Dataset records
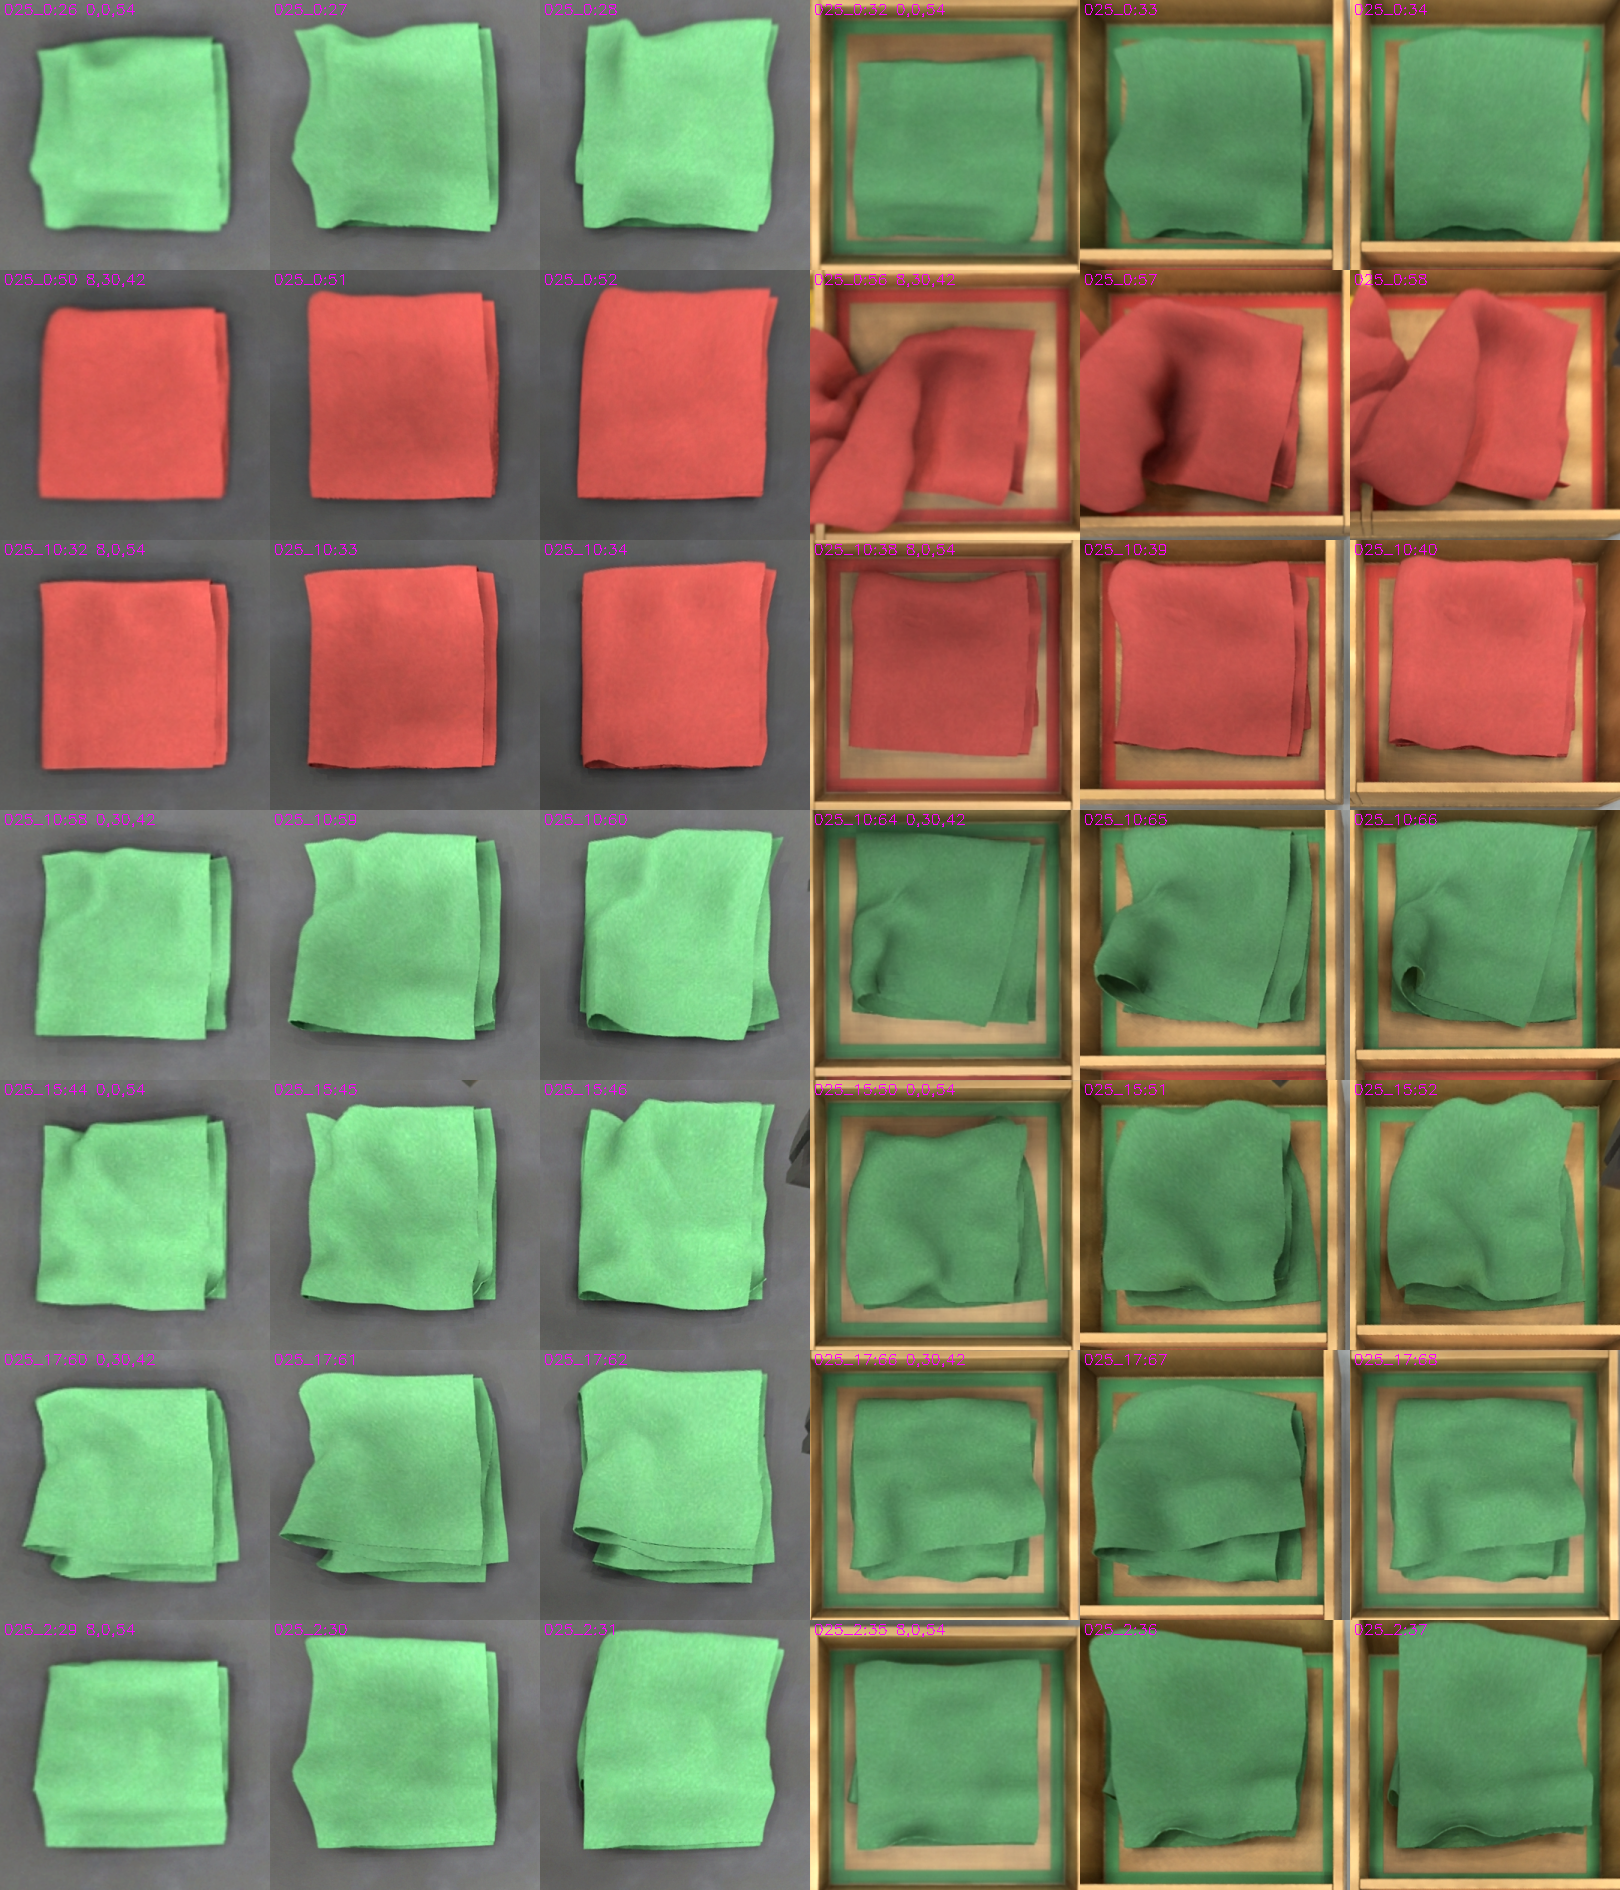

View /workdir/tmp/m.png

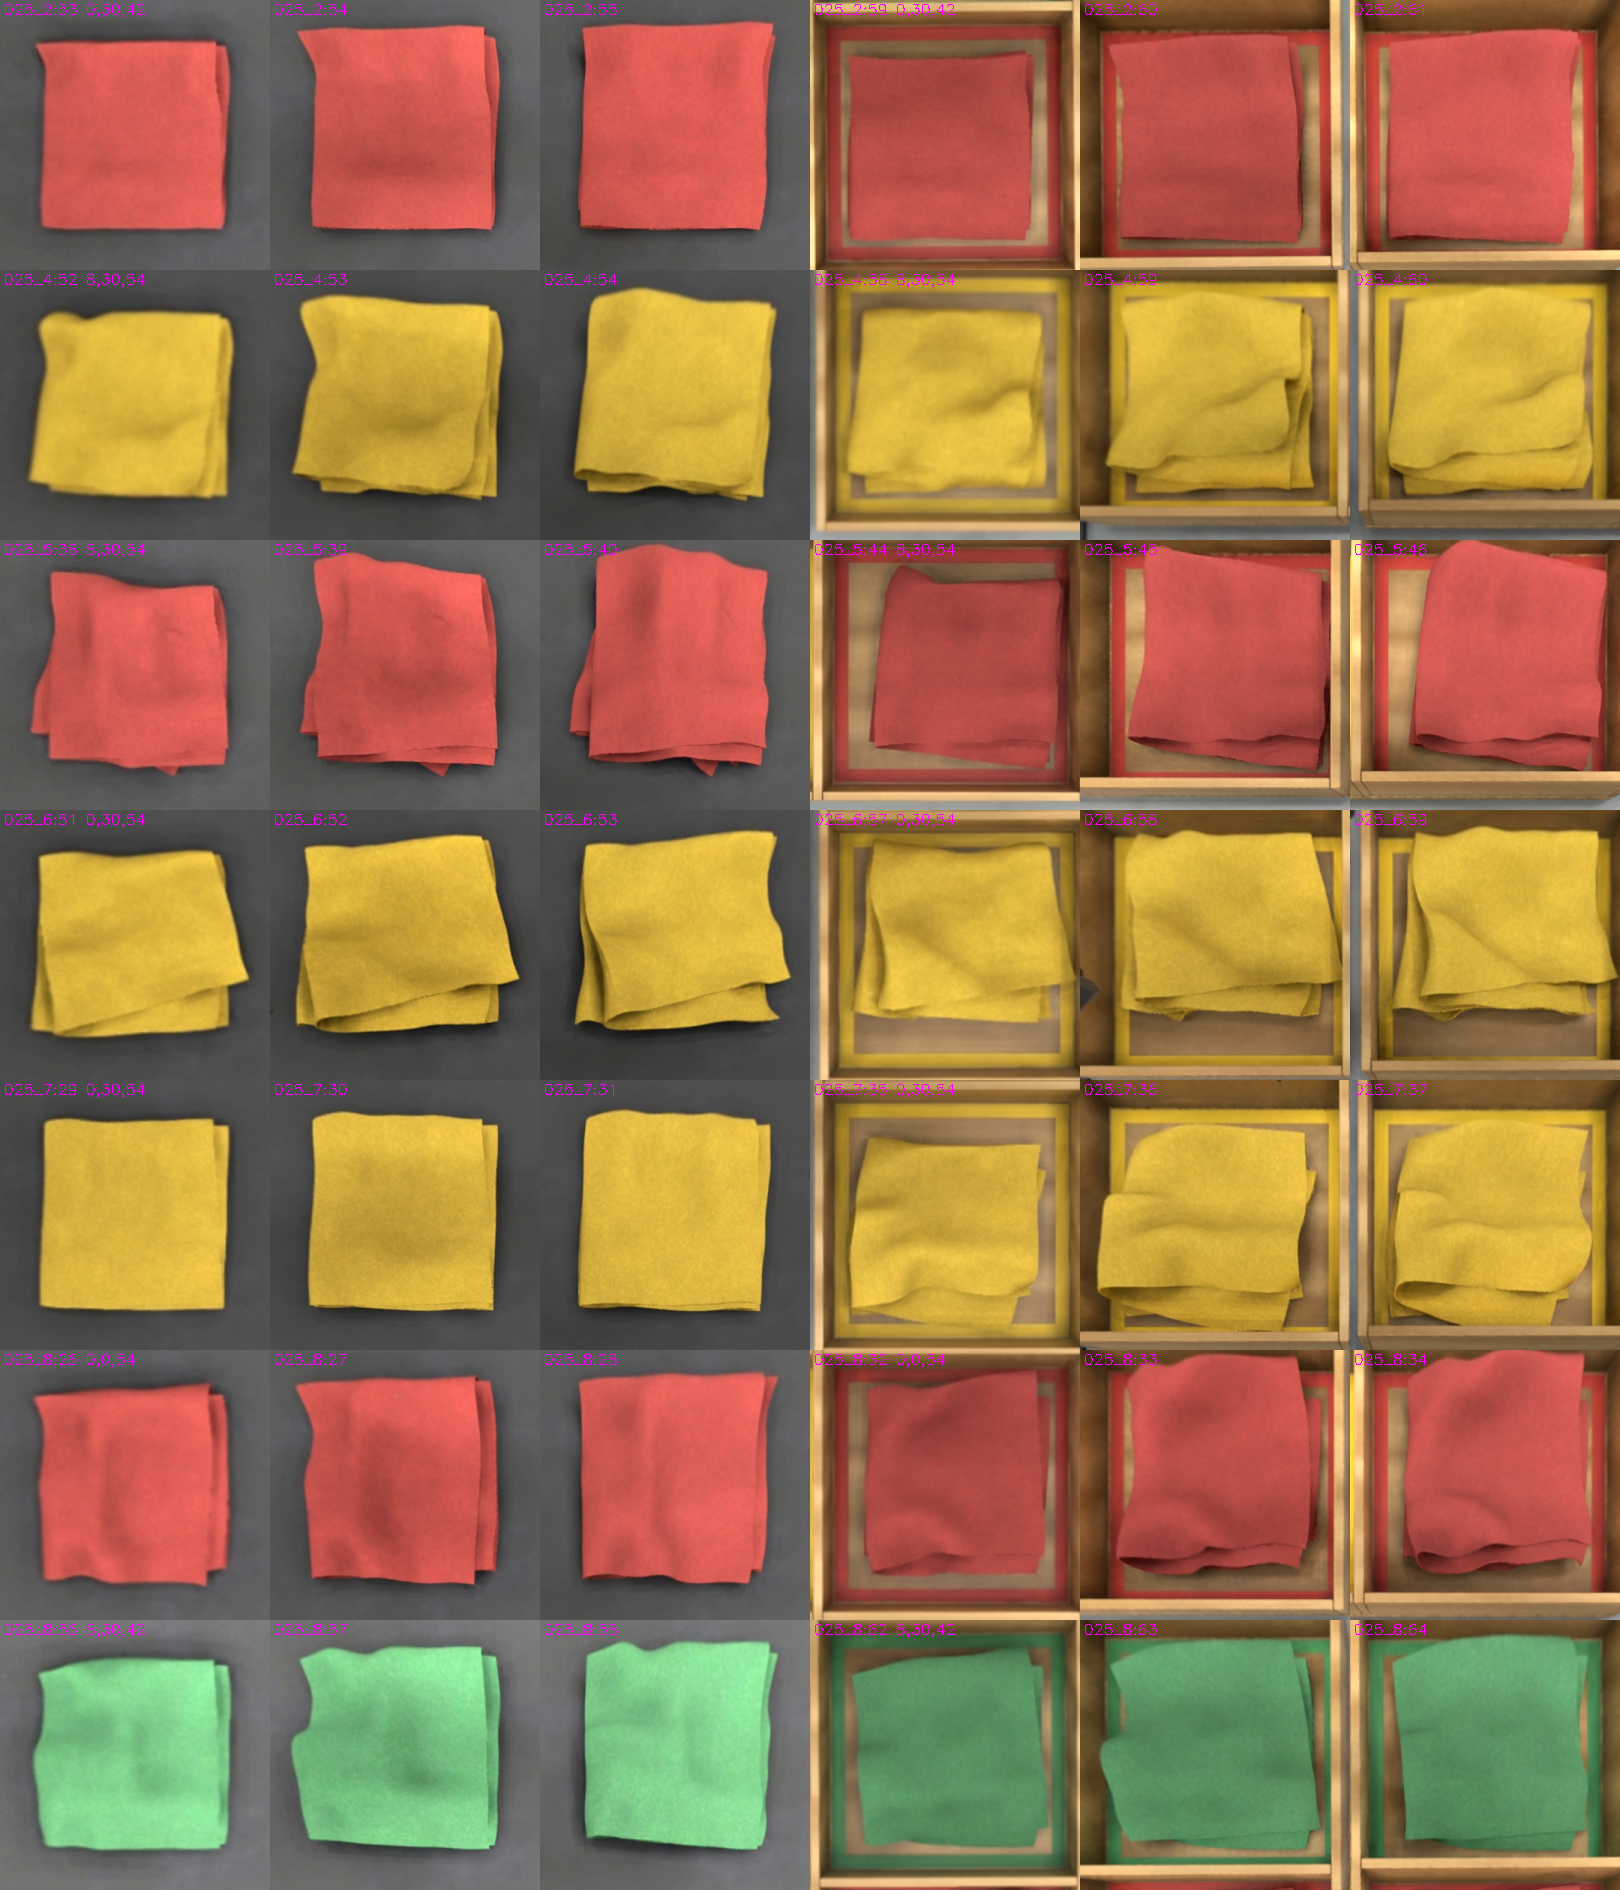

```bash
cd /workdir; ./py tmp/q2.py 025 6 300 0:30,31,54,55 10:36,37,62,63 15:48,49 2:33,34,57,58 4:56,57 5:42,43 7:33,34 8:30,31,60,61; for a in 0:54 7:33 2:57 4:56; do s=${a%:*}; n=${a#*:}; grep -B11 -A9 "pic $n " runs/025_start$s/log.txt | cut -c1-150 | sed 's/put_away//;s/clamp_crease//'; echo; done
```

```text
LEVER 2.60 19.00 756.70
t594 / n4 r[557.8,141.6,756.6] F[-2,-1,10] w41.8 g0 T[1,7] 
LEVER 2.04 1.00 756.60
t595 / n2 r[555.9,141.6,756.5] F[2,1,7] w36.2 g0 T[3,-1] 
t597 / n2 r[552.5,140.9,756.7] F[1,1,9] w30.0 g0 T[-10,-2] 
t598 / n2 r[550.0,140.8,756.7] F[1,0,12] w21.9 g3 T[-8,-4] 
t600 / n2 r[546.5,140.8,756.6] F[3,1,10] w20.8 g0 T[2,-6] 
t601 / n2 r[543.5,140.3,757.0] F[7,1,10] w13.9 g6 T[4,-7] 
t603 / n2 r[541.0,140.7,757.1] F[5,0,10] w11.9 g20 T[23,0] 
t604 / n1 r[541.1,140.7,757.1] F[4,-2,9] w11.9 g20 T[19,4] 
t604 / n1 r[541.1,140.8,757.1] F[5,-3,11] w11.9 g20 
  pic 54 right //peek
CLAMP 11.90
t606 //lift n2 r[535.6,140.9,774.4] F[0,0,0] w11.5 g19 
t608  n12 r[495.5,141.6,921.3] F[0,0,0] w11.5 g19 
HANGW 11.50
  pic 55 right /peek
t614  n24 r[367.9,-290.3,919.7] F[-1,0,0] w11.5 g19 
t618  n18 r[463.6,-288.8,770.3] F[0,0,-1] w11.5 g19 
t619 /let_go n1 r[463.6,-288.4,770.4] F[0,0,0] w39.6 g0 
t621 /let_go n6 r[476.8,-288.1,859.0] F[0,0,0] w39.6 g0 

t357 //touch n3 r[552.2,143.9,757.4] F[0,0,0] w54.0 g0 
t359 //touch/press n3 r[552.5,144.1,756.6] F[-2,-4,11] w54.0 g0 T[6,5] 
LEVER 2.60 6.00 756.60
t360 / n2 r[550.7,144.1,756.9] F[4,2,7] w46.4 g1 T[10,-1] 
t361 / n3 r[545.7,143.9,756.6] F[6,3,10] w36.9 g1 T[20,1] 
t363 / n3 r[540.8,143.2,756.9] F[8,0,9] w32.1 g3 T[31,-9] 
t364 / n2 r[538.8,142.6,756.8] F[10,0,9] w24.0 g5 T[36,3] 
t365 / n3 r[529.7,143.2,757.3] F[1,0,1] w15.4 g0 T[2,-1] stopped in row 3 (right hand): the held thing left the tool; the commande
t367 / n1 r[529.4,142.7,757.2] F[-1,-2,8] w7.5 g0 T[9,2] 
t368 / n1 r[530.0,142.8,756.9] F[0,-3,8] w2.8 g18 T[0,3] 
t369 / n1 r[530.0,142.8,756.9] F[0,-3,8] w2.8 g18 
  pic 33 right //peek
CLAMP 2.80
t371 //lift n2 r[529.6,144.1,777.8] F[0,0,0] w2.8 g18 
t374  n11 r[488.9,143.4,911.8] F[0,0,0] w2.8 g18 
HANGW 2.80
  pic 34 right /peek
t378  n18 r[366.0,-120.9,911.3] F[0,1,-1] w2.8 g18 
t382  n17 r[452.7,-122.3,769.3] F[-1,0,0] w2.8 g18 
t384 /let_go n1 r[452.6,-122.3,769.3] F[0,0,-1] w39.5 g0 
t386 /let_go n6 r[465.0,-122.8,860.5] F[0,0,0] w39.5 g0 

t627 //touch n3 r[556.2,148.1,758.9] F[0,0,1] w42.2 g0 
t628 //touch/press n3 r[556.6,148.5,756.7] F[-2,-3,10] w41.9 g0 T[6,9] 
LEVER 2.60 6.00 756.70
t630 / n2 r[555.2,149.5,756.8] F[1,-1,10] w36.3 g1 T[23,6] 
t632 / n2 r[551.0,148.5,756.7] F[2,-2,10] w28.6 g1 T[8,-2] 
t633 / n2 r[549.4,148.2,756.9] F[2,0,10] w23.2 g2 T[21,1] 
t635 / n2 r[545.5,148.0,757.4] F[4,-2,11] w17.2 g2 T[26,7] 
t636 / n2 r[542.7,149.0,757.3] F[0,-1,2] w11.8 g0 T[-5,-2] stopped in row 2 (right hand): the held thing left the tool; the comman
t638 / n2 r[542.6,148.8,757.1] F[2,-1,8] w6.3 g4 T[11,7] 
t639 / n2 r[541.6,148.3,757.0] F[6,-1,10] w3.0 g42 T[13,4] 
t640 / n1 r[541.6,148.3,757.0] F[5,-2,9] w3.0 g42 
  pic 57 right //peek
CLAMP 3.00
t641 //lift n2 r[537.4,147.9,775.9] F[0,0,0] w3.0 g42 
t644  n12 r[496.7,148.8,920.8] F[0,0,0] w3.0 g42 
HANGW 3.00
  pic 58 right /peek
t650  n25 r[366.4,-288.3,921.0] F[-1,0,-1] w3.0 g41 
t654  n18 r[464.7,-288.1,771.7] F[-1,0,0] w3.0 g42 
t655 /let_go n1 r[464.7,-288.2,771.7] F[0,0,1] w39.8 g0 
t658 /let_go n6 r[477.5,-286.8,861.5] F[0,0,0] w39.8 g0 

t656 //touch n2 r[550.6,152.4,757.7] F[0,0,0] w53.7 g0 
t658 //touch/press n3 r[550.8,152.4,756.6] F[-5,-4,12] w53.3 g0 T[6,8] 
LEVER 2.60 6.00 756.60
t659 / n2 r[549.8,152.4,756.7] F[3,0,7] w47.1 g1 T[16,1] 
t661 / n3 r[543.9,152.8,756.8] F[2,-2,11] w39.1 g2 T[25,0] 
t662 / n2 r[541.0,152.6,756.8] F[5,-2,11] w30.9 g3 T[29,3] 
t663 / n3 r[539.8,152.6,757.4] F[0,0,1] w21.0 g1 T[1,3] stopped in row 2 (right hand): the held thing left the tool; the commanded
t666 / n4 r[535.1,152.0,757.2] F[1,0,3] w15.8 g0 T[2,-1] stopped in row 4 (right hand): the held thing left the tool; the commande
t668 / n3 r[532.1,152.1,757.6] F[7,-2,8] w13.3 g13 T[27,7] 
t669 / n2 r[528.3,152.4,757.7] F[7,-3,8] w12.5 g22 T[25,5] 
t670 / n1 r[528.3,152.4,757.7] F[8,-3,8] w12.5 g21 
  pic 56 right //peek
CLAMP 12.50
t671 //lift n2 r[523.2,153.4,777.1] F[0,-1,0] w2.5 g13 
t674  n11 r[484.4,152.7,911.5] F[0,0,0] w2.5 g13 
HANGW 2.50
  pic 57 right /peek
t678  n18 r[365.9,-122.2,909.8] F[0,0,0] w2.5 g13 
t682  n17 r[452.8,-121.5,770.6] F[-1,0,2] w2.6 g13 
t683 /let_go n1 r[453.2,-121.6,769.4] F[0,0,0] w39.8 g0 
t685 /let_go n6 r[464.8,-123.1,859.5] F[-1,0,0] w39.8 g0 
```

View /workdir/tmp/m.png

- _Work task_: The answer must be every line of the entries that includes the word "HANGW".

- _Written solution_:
HANGW 11.50
HANGW 2.80
HANGW 3.00
HANGW 2.50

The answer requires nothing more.